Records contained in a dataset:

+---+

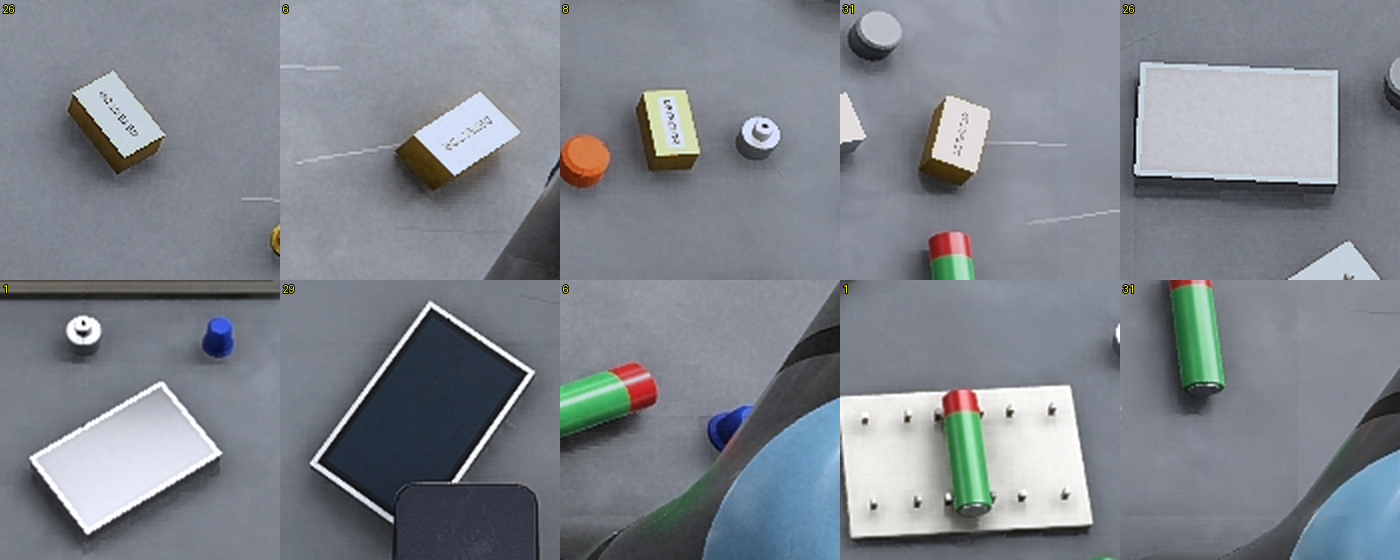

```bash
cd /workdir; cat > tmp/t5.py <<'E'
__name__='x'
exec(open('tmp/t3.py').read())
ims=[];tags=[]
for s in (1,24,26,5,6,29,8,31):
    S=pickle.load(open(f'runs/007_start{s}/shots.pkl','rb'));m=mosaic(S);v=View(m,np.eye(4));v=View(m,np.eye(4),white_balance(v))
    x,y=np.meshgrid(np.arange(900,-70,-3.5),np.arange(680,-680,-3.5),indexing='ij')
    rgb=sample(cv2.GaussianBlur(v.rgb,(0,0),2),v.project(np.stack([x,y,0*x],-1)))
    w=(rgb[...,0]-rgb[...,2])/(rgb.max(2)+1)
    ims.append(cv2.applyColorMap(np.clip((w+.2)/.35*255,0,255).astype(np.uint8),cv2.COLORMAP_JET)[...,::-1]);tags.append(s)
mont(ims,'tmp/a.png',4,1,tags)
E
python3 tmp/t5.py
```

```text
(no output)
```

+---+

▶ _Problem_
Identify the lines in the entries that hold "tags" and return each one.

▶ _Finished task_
ims=[];tags=[]
    ims.append(cv2.applyColorMap(np.clip((w+.2)/.35*255,0,255).astype(np.uint8),cv2.COLORMAP_JET)[...,::-1]);tags.append(s)
mont(ims,'tmp/a.png',4,1,tags)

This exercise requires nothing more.